To illustrate the point: It is fairly wide known that for a given year, ~20% of the population is responsible for ~80% of healthcare spending. So If you make the following assumptions:
1. pre-existing 20% don't rotate around the population
2. health insurance companies could screen the pre-existing 20% perfectly
3. premium have perfect correlation with the healthcare expense for the individual
4. reduced the population to 5 people and total healthcare cost of the population to $100, just to make the math easier to follow.

Then for health insurance from ehealthinsurance.com in 2013, they would accept the 4 healthy people with an average premium of (20% of $100)/4 or $5 and the one pre-existing individual would be screened out or pay a much higher rate than the one advertised of $80 or sign a waiver to get the $5 premium but have to pay the pre-existing cost out of pocket. For exchange plans in 2014, all five people would be accept and pay $100/5 or $20. In this example the 4 healthy people had their premiums go up from $5 to $20 or a 300% increase and the one pre-existing person's premium goes down from $80 to $20 or a 75% cut in price. Now my assumptions 1-3 aren't true in the real world, though health insurance companies try their best to do assumptions 2 and 3. As result this represents an upper bound to the increase due to removing the ability to screen on pre-existing conditions.
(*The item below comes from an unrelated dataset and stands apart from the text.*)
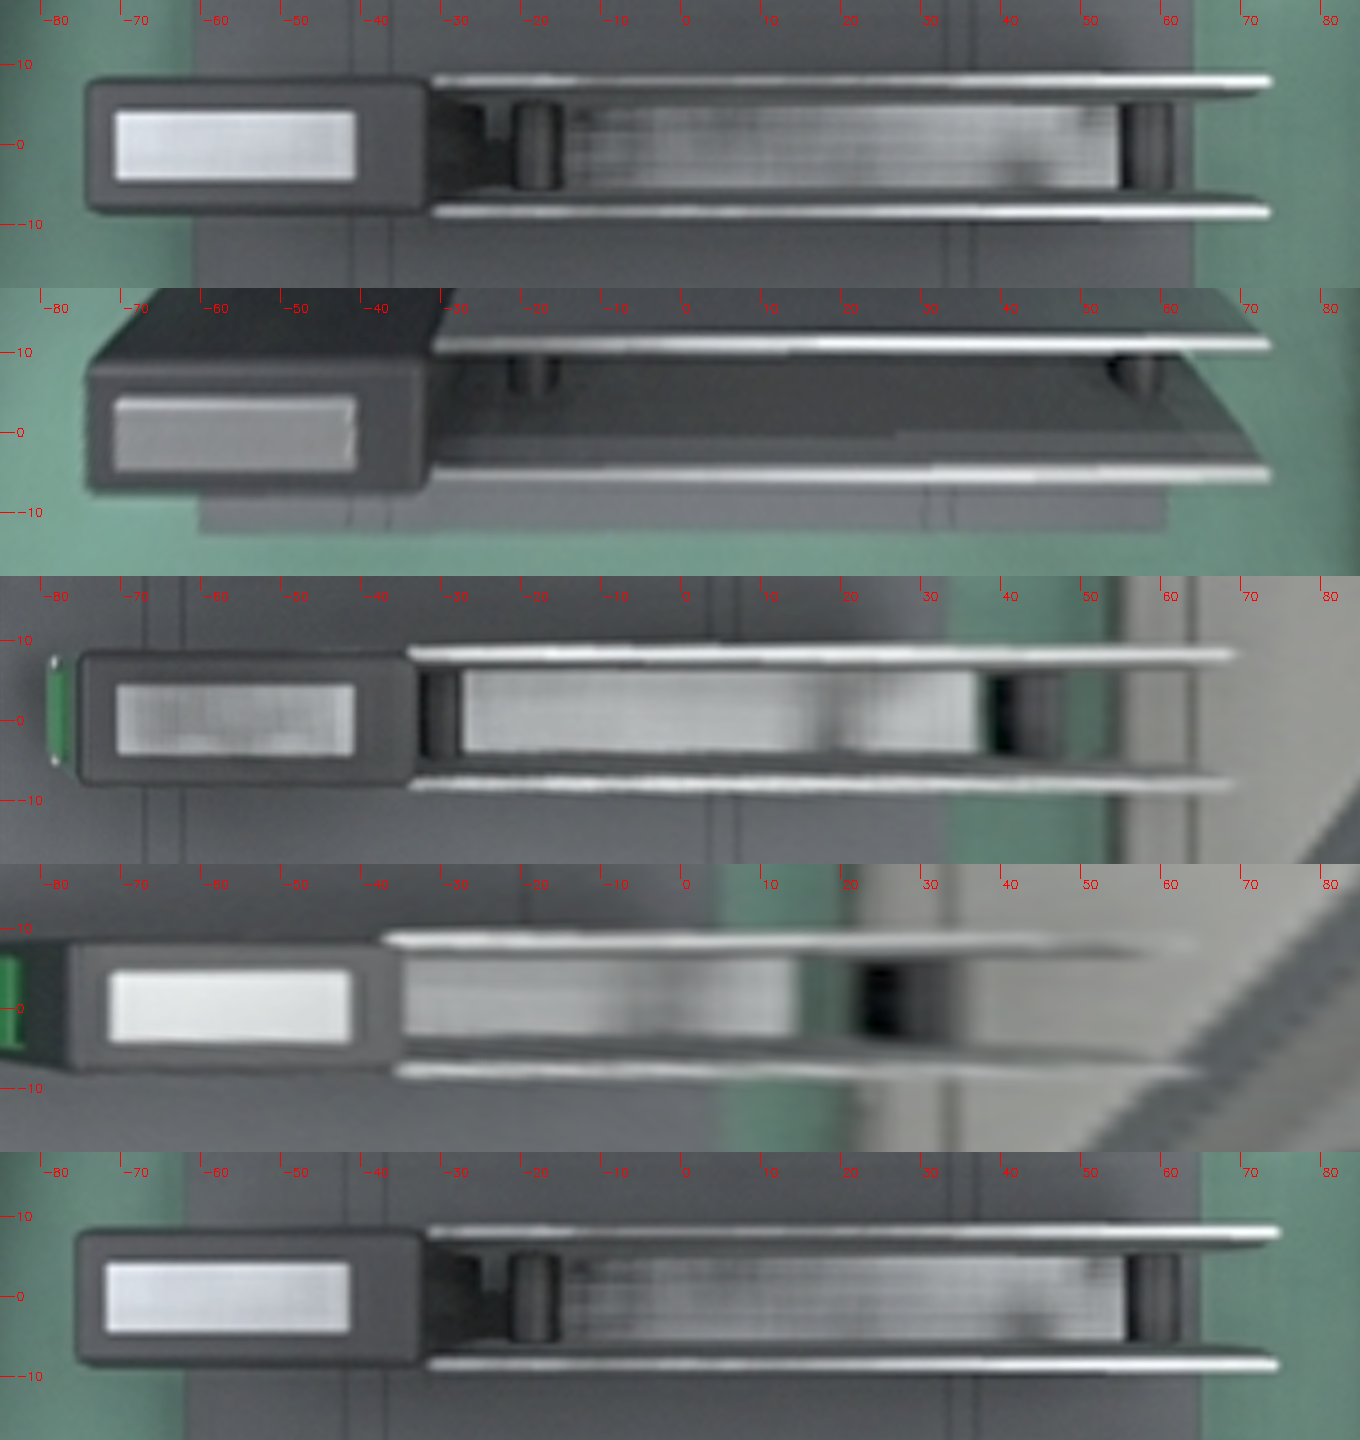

This may be nit picky. But without the bold words, the copay would be 6400 a year later because you would be in a different benefit year. Considering that 40% of americans live "paycheck to paycheck" and the low savings rates of americans, I have my doubts on how many could afford a sudden $1,000 car repair bill, let alone 6400 or 12800 copay on short notice.
Thank you for proving the point that most of our rates ("we" being the "healthy people" ) are going to increase dramatically -- wayyyy beyond what they've already increased on a annual basis -- in order to subsidize everyone else even more than we already are. Hell, in your fictitious example, it's by as much as 300%!!

I, for one, am not cool with that... at all. I want nothing to do with your (or Obama's) socialized medicine bullshit.

If this entire debacle causes my employer to drop their share of coverage, which would ultimately hurt MY FAMILY, things are going to get real ugly for you assholes who support this nonsense... unless, of course, YOU personally are willing to pay any/all dramatic cost increases that my family incurs as a result of Obamacare? No? I didn't think so.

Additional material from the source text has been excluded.